От отчаяния, от безысходности — ночью села писать. Как встарь.
«Стихи, где вы? Вы свободные ангелы: то слетаете из-за туч, то улетаете, бросаете, и никакими молитвами… Ангелы, смеетесь надо мной. Я поменяю шкуру. Я змея, я вылезу из ветхой одежки, и опять нарастет новая, красивая и прочная кожа. Пусть едут! Их дело. Я не выменяю гривенник на алтын. Ну же, давай, вперед! Ручка, бумага, друзья! Я умру — останется это, вот это. Начерканное, в кляксах чернильных, в пятнах, зачеркнутое и снова — начатое: наперекор всему».
Первое. Что — первое? Кто — первый?
Слово, сойди…
Аля стонет во сне. Может, она впервые влюбилась. Скрытная, в нее пошла — не расскажет ни за что. Только когда все свершится. Либо в подоле принесет, либо свадьбу сыграют. Семен, где деньги на свадьбу? В карманах твоих генералов?
Покосилась на Нику в кровати. Боже, взрослый уже. Брови густеют. Мальчик, Господи, а завтра война. И мальчикам — к ружьям, к пушкам, к самолетам. Она не успела его побаловать вволюшку. Скудно они живут, скупо. Только и радости было в маленькой жизни, что — море.
Там, в Ницце.
Синяя чаша пьяного моря. Выпила — до дна.
Там, в Ницце, та ночь. Никому не говорила. И не скажет. И сама не вспоминала. Зачем вспоминать? «Господи, благослови этого человека. И песок. И крупную гальку, — теплые камни так блестели под луной. И зеленую толщу моря. Господи, дай Ты ему радость. Еще одну — такую же: как та ночь. Единственная! Таких у людей не бывает. А завтра все равно война. Она уже идет. Мы обманываем себя: она далеко! Далеко, да. Но ее гарь приносит ветер».

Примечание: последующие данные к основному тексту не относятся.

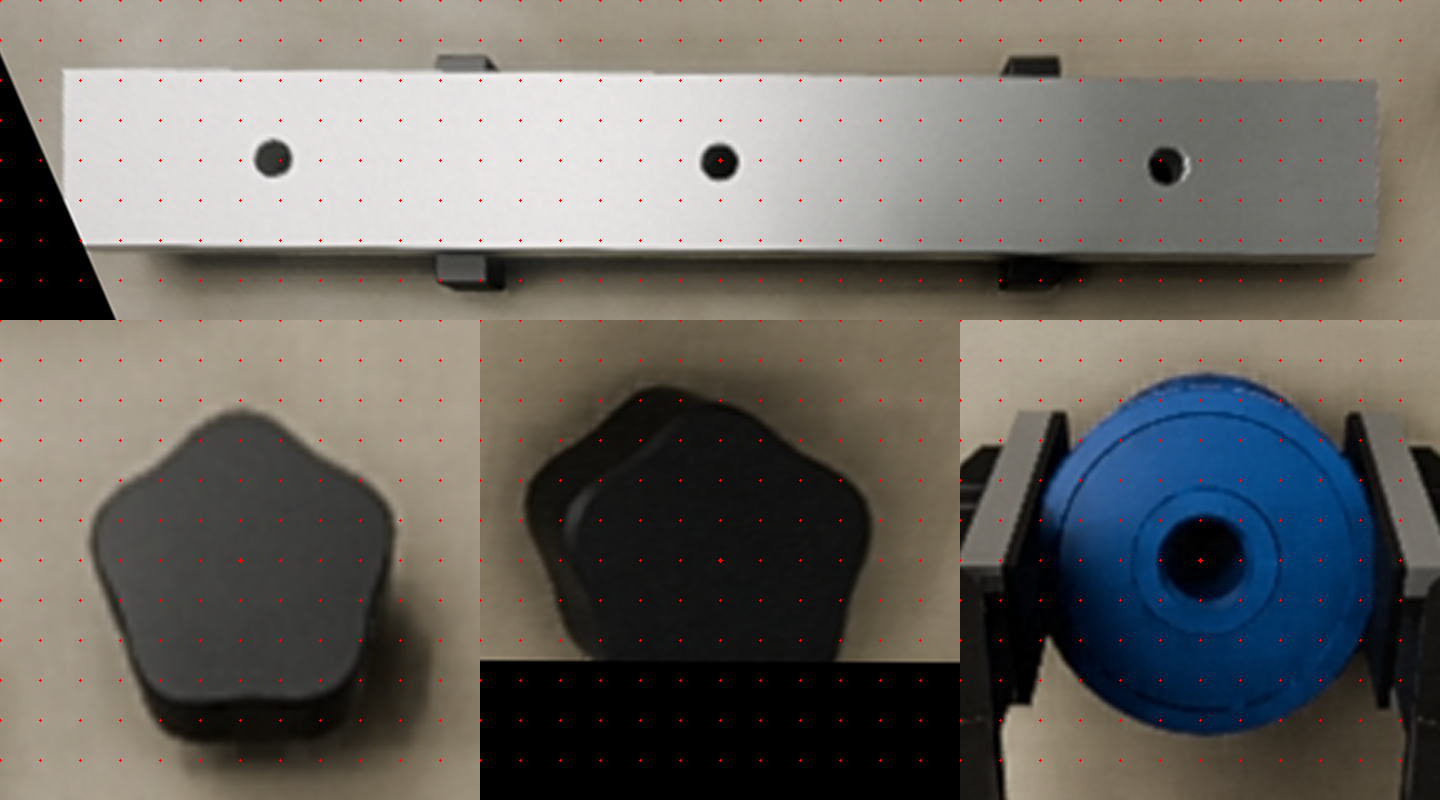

Ветер бил в оконные стекла. Ветер катил валы ледяного соленого воздуха с далекого океана. Дом — корабль, и плывет. И они плывут внутри, в каюте, где обречены ютиться, жить, дрожать; и начнется шторм, и бортовая качка сменится килевой, и Бог будет смеяться над жалкой людской скорлупкой, равнодушно глядеть с черных небес, как она потонет.
«Смотри, народ, как это просто: закрыть глаза — увидеть звезды… и с выколотыми — видать».
Она начала. Вот это — первое: видеть и слепому, с выколотыми, выжженными очами.
Слепой идет. Щупает руками воздух. Ноги его шевелятся. Он — танцует.
Он — радости хочет.
И в пасти смерти — радости.
«Гляди, мой люд, как мы танцуем — гуртом и скопом, стаей, цугом, как хороводим — благодать».
Семен, прости! Я знаю, ты не мог иначе. Аля, прости и прощай! Тебя оторвут от мадам Козельской, бросят в зимнюю печь, в черную топку страха, и ты вспомнишь уроки мадам, как величайшее свое, крохотное, как детский перстенечек, счастьице. Но поздно будет! А ты-то думаешь — там светлые широкие проспекты, лица цветут улыбками, бесплатная учеба, бесплатный спорт, и танцы, любимые танцы тоже бесплатные — было бы желание! Аля, дурочка, родная, там — бесплатная смерть.
Ника, ежик угрюмый, ангелочек златовласый, медвежонок мой, богатырь! Николай Гордон, продавец устриц и трепангов… Николай Гордон, великий ученый… Николай Гордон, ссыльный, в пересыльной тюрьме, на выход, с вещами! Быстро в товарняк! Две минуты стоит! Ника, я тебя им — не отдам. Ника, все равно ведь на войну! Так лучше я — мать — тебя — провожу! Шарф на шее поправлю…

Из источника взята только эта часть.